More than 90% of female doctors have faced sexism, report finds08/26/2021
End ‘Carry On Doctor culture’: More than 90% of female doctors have faced sexism at work including unwanted physical contact and being asked to massage male colleagues as medic calls for ‘culture shift’
- British Medical Association said the statistics are ‘appalling’ and ‘shocking’
- Nearly a third of female doctors had experienced unwanted physical contact
- One junior doctor was ‘asked to massage’ consultant’s shoulders during meeting
- BMA Scotland’s Dr Patricia Moultrie hopes report would lead to ‘cultural shift’
More than 90 per cent of female doctors have reported experiencing sexism at work, but just a quarter of those who either went through it or witnessed it have raised the issue, a survey has suggested.
The British Medical Association said the statistics are ‘appalling’ and that their report into the problem makes for ‘shocking’ reading.
Their survey of more than 2,000 doctors found that 84 per cent of all respondents felt there was an issue of sexism in the medical profession and almost three-quarters believe sexism acts as a barrier to career progression.
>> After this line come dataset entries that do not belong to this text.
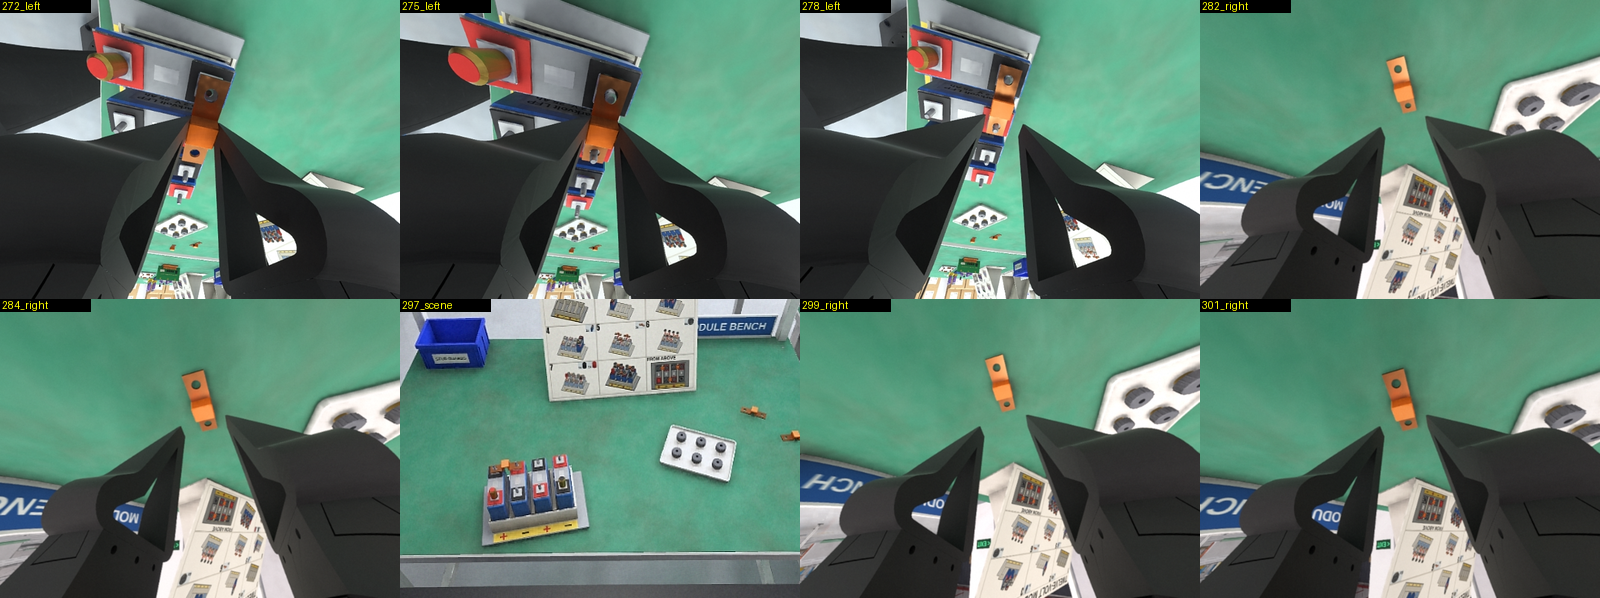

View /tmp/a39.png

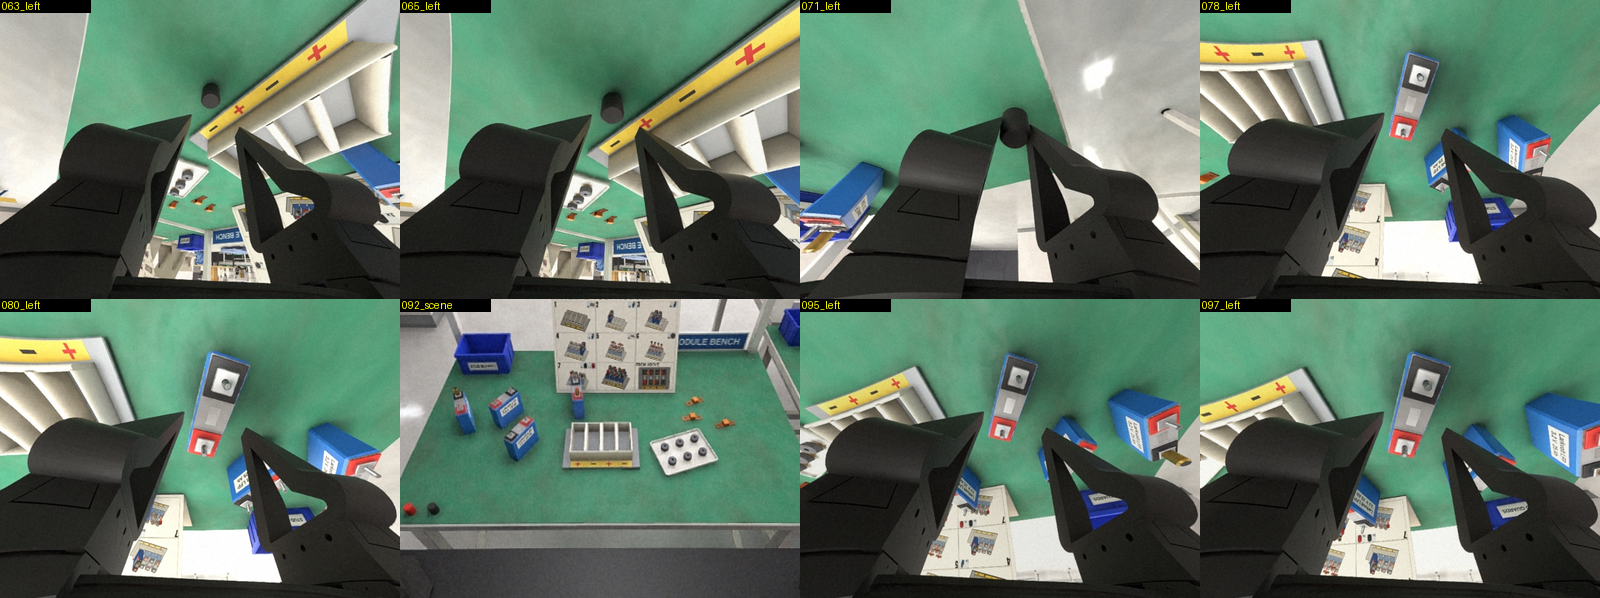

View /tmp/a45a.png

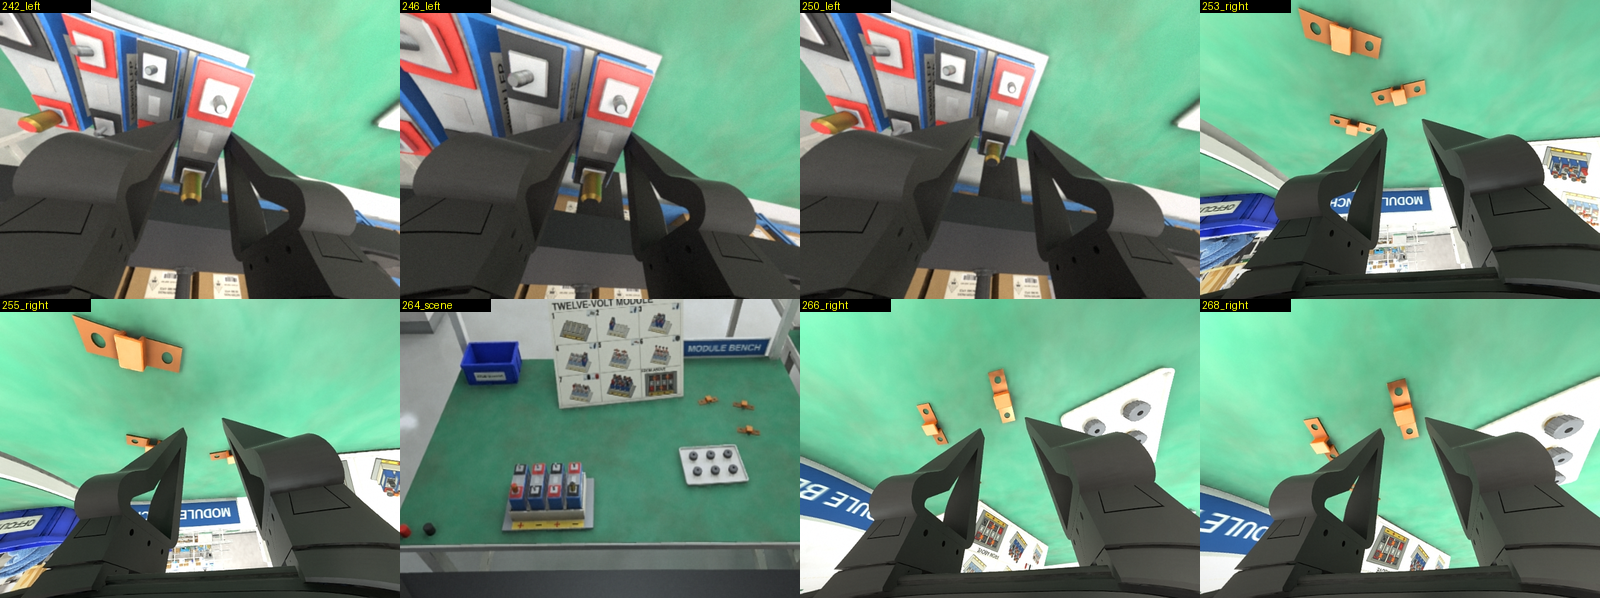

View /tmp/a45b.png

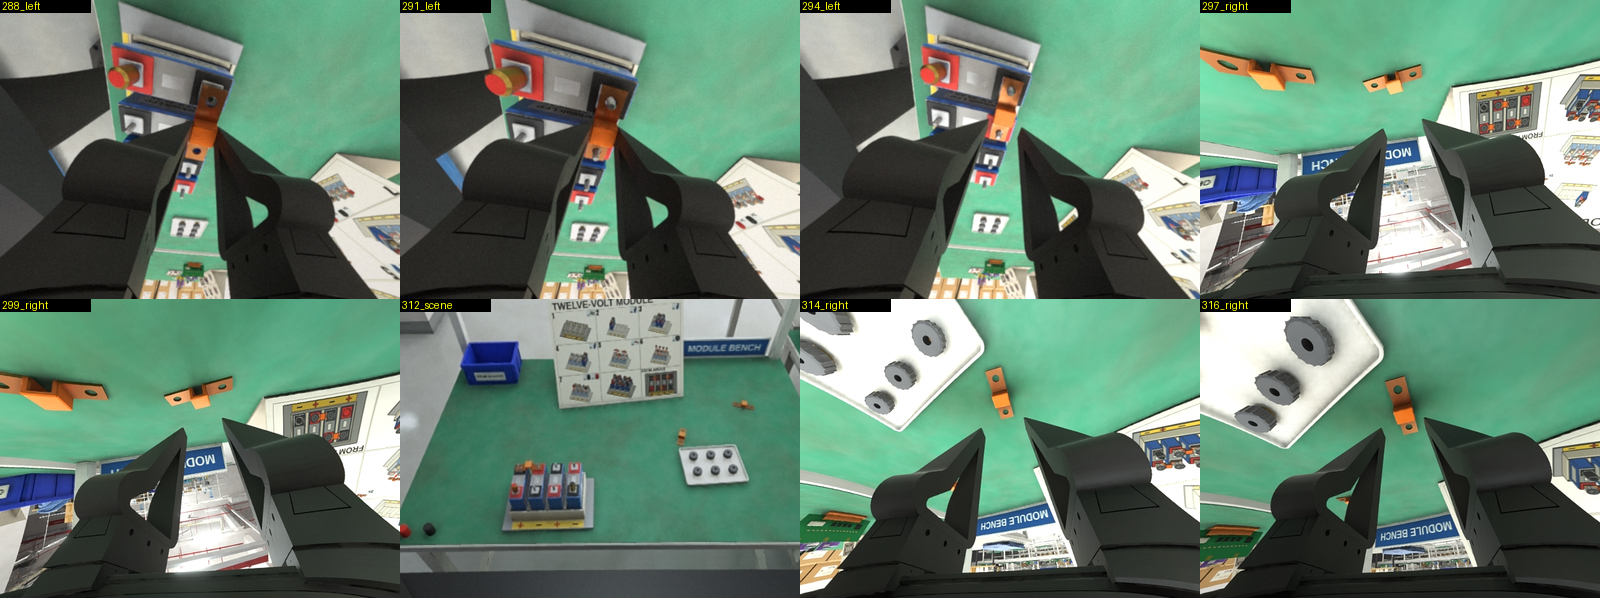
More than half (56 per cent) of female doctors said they had received unwanted verbal conduct relating to their gender and almost a third (31 per cent) experienced unwanted physical conduct in the workplace.
The equivalent figures for men were 28 per cent and 23 per cent respectively.
One female junior doctor told the BMA: ‘I have been asked to massage consultants’ shoulders during surgical multidisciplinary team working.’
More than a quarter (28 per cent) of men who took part in the survey said they have or had more opportunities during training because of their gender, in comparison to just 1 per cent of women respondents.
Dr Patricia Moultrie, the deputy chairwoman of BMA Scotland, said she hoped that ‘shining a light’ on sexist behaviour would lead to a ‘cultural shift’ in the health service.
More than 90 per cent of female doctors have reported experiencing sexism at work, but just a quarter of those who either went through it or witnessed it have raised the issue, a survey has suggested
While 9 per cent of women respondents said they had never experienced sexism at work over the past two years, the figure for men was 51 per cent.
The survey found that 44 per cent of women and 34 per cent of men had experienced or witnessed an issue of sexism but did not raise it, while 26 per cent of women and 19 per cent of men had raised it.
Some 61 per cent of women said they felt discouraged to work in a particular specialty because of their gender while 70 per cent felt their clinical ability had been doubted or undervalued because of their gender.
The survey and report was prompted by the experiences of a junior doctor Chelcie Jewitt, who said she had been ‘completely ignored’ by a consultant in favour of a male colleague.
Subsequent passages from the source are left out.